The 1&1 deal includes the entire RCP full stack and is structured as a “Design-Build-Operate” contract.  The plan is to start work “next quarter,” and all engineering is done in-house by Rakuten and the team will manage installation done by others.  By 1Q22, Rakuten will be deploying commercially for 8 years, and its operation plans last 10 years.  The mix between base stations, servers and network software is 70% radio access network and 30% on the rest.  Hardware and software mix is 65% hardware, rest software and services.  RCP provides an “open-book” approach on purchasing of hardware to its customer.  

​Rakuten claims it is in discussion with many potential customers and partners around the world about RCP (this includes Altiostar discussions), which include in the Americas, 27 client interactions; In Europe, 19 client interactions; in Middle East & Africas, 11 client interactions; Russia & CIS, 5 client interactions; and in Asia Pacific, 22 client interactions. 
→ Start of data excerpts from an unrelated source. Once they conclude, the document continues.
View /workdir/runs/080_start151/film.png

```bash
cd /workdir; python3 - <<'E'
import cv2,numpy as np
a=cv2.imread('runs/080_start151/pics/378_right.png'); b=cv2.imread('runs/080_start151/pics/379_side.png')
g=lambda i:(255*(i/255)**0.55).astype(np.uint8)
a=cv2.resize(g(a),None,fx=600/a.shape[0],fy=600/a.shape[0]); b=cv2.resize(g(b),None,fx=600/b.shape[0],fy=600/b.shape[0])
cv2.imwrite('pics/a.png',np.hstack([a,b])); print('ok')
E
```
This week's MWC Barcelona 2021 had several themes; the most important was that several outsiders to the telecom industry were ever-present.  The new entrants – the party-crashers - included Starlink, Microsoft Azure, Amazon Web Services, Google Compute, and NVidia.  These new players are forcing change either through economics, new technology, or new regulatory frameworks, or combinations thereof.  We’ll touch on the importance of these crashers and then circle back to a few other ongoing themes that continue to remain relevant in this article.

Satellite broadband, while not exactly a mobile technology, will catalyze significant changes to the mobile industry.  Low Earth Orbit (LEO) satellite services, evangelized today by SpaceX-owned Starlink, announced plans to spend as much as $30B in building out its constellation over its lifespan. Yet, it will reach users across the globe.  Elon Musk said Starlink is in beta in 12 countries, and it plans to have ½-million users in the next 12 months.  The billionaire highlighted that Starlink’s ability to reach rural populations is unlike that of terrestrial players.  We think the rural reach of LEO broadband is precisely why Starlink will be so important.  Musk’s pitch to the mobile industry was that of a partnership – he said that Starlink is partnering with 5G MNOs to offer satellite backhaul and rural broadband services.  We view satellite broadband, and later 3GPP satellite, as critical components in the telecommunications industry, and therefore we chose to write about satellite first in this article.

All three hyperscalers, Azure, AWS, and GCP, made a splash at MWC21.  As a group, these infrastructure providers have already changed the way telcos operate.  In fact, the hyperscalers’ architectures were the inspiration behind the decade-old telco push for Network Functions Virtualization (NFV).  But, these days, hyperscalers’ operations are more than an inspiration to the telcos.  MNOs are now moving some of their workloads to hyperscaler infrastructures.  The evolution of these workload migrations to hyperscalers is moving in three phases, phase 1, the back-office, then phase 2, telecom core, and last, phase 3, the access layer. In the weeks leading up to MWC21, we’ve seen progress on all three workload migrations, including that on Mobile RAN.  Incoming AWS CEO Adam Selipsky said at MWC that AWS is talking to “virtually every telecom operator.” 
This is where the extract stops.